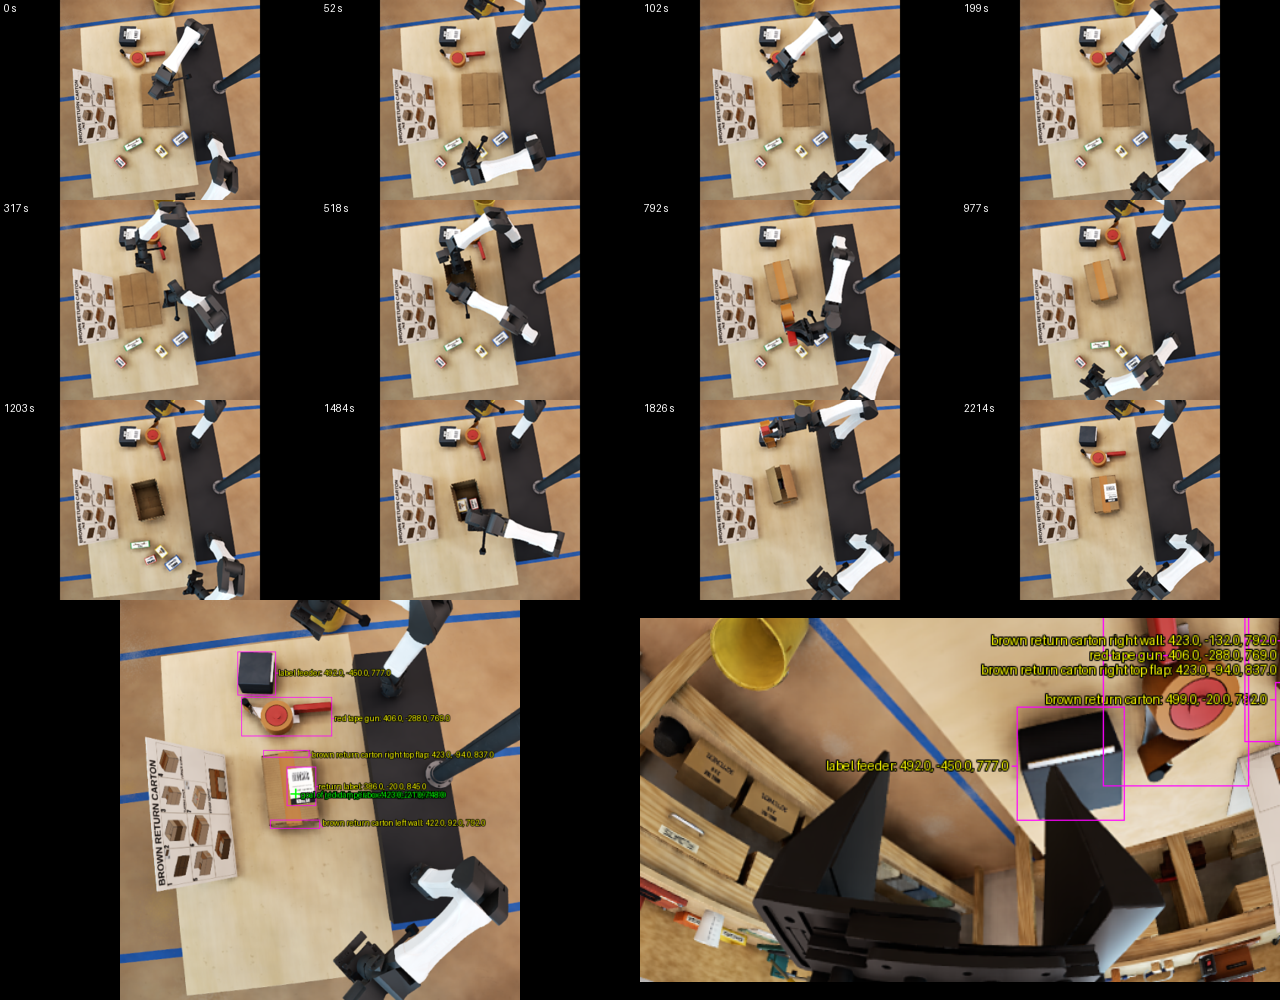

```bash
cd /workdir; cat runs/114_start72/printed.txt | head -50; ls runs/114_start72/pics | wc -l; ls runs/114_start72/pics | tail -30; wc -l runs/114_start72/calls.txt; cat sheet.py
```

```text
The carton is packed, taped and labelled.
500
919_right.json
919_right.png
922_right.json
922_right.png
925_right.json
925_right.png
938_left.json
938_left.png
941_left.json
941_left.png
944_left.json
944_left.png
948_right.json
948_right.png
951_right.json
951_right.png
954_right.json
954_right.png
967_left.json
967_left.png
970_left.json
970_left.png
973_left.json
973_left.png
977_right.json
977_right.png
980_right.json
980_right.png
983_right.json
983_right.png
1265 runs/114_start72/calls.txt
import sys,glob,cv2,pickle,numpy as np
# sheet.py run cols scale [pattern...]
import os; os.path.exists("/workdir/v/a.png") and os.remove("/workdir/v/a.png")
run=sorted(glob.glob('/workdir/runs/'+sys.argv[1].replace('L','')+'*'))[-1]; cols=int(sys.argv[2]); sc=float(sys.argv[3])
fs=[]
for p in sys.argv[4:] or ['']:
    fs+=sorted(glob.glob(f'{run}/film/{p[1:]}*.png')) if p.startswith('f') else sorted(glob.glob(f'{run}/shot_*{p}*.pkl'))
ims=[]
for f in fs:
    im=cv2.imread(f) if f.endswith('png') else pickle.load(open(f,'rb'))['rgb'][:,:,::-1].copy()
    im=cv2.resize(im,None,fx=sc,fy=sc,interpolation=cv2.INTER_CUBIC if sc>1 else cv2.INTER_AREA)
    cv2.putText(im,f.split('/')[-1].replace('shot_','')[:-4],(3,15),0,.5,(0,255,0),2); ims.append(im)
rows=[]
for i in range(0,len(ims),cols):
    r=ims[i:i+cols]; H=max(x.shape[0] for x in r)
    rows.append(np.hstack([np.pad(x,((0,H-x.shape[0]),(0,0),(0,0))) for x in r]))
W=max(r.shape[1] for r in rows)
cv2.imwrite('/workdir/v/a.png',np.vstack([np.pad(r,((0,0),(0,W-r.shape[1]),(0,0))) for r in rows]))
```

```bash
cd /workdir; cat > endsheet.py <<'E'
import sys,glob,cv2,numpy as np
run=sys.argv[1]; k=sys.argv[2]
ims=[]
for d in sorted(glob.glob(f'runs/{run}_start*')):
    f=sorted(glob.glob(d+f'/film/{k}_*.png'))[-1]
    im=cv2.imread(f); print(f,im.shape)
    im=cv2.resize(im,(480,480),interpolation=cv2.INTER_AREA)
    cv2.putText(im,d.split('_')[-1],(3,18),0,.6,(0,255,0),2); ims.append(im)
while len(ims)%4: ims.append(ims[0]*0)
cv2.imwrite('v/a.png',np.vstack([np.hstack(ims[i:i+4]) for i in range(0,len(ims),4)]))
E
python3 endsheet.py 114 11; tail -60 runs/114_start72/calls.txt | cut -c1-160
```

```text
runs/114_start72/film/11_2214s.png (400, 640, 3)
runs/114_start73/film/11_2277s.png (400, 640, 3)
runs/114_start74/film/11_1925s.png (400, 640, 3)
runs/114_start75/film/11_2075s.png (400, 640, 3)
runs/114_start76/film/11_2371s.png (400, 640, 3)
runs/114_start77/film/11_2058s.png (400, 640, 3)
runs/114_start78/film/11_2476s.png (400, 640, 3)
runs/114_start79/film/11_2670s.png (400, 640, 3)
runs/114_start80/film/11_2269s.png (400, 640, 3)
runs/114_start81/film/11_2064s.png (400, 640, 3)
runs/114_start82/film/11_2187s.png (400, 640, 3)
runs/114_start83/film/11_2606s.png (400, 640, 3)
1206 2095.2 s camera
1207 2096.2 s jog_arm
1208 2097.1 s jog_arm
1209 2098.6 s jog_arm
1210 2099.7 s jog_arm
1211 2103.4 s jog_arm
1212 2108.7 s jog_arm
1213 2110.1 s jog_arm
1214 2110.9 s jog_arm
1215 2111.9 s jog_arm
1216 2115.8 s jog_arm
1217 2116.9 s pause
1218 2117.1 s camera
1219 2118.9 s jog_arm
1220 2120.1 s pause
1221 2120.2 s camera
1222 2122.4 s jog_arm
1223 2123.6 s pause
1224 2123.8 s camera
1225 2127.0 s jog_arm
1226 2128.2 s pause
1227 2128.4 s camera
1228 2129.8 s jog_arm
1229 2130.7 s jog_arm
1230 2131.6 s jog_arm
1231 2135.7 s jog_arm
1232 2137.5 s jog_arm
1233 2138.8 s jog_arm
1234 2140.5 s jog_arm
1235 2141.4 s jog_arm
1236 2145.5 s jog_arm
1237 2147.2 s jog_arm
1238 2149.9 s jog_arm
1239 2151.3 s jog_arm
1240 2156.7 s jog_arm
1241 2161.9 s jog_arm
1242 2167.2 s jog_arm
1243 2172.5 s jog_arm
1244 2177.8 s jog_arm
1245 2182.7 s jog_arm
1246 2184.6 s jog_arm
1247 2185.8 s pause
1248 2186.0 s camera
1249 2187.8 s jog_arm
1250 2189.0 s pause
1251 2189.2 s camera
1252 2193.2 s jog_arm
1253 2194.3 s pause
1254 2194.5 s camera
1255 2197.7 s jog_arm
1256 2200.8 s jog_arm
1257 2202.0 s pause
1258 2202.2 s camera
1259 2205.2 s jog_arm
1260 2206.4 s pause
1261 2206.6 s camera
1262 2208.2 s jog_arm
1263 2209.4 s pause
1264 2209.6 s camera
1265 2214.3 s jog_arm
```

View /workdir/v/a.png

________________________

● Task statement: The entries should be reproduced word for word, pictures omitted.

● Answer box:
```bash
cd /workdir; cat runs/114_start72/printed.txt | head -50; ls runs/114_start72/pics | wc -l; ls runs/114_start72/pics | tail -30; wc -l runs/114_start72/calls.txt; cat sheet.py
```

```text
The carton is packed, taped and labelled.
500
919_right.json
919_right.png
922_right.json
922_right.png
925_right.json
925_right.png
938_left.json
938_left.png
941_left.json
941_left.png
944_left.json
944_left.png
948_right.json
948_right.png
951_right.json
951_right.png
954_right.json
954_right.png
967_left.json
967_left.png
970_left.json
970_left.png
973_left.json
973_left.png
977_right.json
977_right.png
980_right.json
980_right.png
983_right.json
983_right.png
1265 runs/114_start72/calls.txt
import sys,glob,cv2,pickle,numpy as np
# sheet.py run cols scale [pattern...]
import os; os.path.exists("/workdir/v/a.png") and os.remove("/workdir/v/a.png")
run=sorted(glob.glob('/workdir/runs/'+sys.argv[1].replace('L','')+'*'))[-1]; cols=int(sys.argv[2]); sc=float(sys.argv[3])
fs=[]
for p in sys.argv[4:] or ['']:
    fs+=sorted(glob.glob(f'{run}/film/{p[1:]}*.png')) if p.startswith('f') else sorted(glob.glob(f'{run}/shot_*{p}*.pkl'))
ims=[]
for f in fs:
    im=cv2.imread(f) if f.endswith('png') else pickle.load(open(f,'rb'))['rgb'][:,:,::-1].copy()
    im=cv2.resize(im,None,fx=sc,fy=sc,interpolation=cv2.INTER_CUBIC if sc>1 else cv2.INTER_AREA)
    cv2.putText(im,f.split('/')[-1].replace('shot_','')[:-4],(3,15),0,.5,(0,255,0),2); ims.append(im)
rows=[]
for i in range(0,len(ims),cols):
    r=ims[i:i+cols]; H=max(x.shape[0] for x in r)
    rows.append(np.hstack([np.pad(x,((0,H-x.shape[0]),(0,0),(0,0))) for x in r]))
W=max(r.shape[1] for r in rows)
cv2.imwrite('/workdir/v/a.png',np.vstack([np.pad(r,((0,0),(0,W-r.shape[1]),(0,0))) for r in rows]))
```

```bash
cd /workdir; cat > endsheet.py <<'E'
import sys,glob,cv2,numpy as np
run=sys.argv[1]; k=sys.argv[2]
ims=[]
for d in sorted(glob.glob(f'runs/{run}_start*')):
    f=sorted(glob.glob(d+f'/film/{k}_*.png'))[-1]
    im=cv2.imread(f); print(f,im.shape)
    im=cv2.resize(im,(480,480),interpolation=cv2.INTER_AREA)
    cv2.putText(im,d.split('_')[-1],(3,18),0,.6,(0,255,0),2); ims.append(im)
while len(ims)%4: ims.append(ims[0]*0)
cv2.imwrite('v/a.png',np.vstack([np.hstack(ims[i:i+4]) for i in range(0,len(ims),4)]))
E
python3 endsheet.py 114 11; tail -60 runs/114_start72/calls.txt | cut -c1-160
```

```text
runs/114_start72/film/11_2214s.png (400, 640, 3)
runs/114_start73/film/11_2277s.png (400, 640, 3)
runs/114_start74/film/11_1925s.png (400, 640, 3)
runs/114_start75/film/11_2075s.png (400, 640, 3)
runs/114_start76/film/11_2371s.png (400, 640, 3)
runs/114_start77/film/11_2058s.png (400, 640, 3)
runs/114_start78/film/11_2476s.png (400, 640, 3)
runs/114_start79/film/11_2670s.png (400, 640, 3)
runs/114_start80/film/11_2269s.png (400, 640, 3)
runs/114_start81/film/11_2064s.png (400, 640, 3)
runs/114_start82/film/11_2187s.png (400, 640, 3)
runs/114_start83/film/11_2606s.png (400, 640, 3)
1206 2095.2 s camera
1207 2096.2 s jog_arm
1208 2097.1 s jog_arm
1209 2098.6 s jog_arm
1210 2099.7 s jog_arm
1211 2103.4 s jog_arm
1212 2108.7 s jog_arm
1213 2110.1 s jog_arm
1214 2110.9 s jog_arm
1215 2111.9 s jog_arm
1216 2115.8 s jog_arm
1217 2116.9 s pause
1218 2117.1 s camera
1219 2118.9 s jog_arm
1220 2120.1 s pause
1221 2120.2 s camera
1222 2122.4 s jog_arm
1223 2123.6 s pause
1224 2123.8 s camera
1225 2127.0 s jog_arm
1226 2128.2 s pause
1227 2128.4 s camera
1228 2129.8 s jog_arm
1229 2130.7 s jog_arm
1230 2131.6 s jog_arm
1231 2135.7 s jog_arm
1232 2137.5 s jog_arm
1233 2138.8 s jog_arm
1234 2140.5 s jog_arm
1235 2141.4 s jog_arm
1236 2145.5 s jog_arm
1237 2147.2 s jog_arm
1238 2149.9 s jog_arm
1239 2151.3 s jog_arm
1240 2156.7 s jog_arm
1241 2161.9 s jog_arm
1242 2167.2 s jog_arm
1243 2172.5 s jog_arm
1244 2177.8 s jog_arm
1245 2182.7 s jog_arm
1246 2184.6 s jog_arm
1247 2185.8 s pause
1248 2186.0 s camera
1249 2187.8 s jog_arm
1250 2189.0 s pause
1251 2189.2 s camera
1252 2193.2 s jog_arm
1253 2194.3 s pause
1254 2194.5 s camera
1255 2197.7 s jog_arm
1256 2200.8 s jog_arm
1257 2202.0 s pause
1258 2202.2 s camera
1259 2205.2 s jog_arm
1260 2206.4 s pause
1261 2206.6 s camera
1262 2208.2 s jog_arm
1263 2209.4 s pause
1264 2209.6 s camera
1265 2214.3 s jog_arm
```

View /workdir/v/a.png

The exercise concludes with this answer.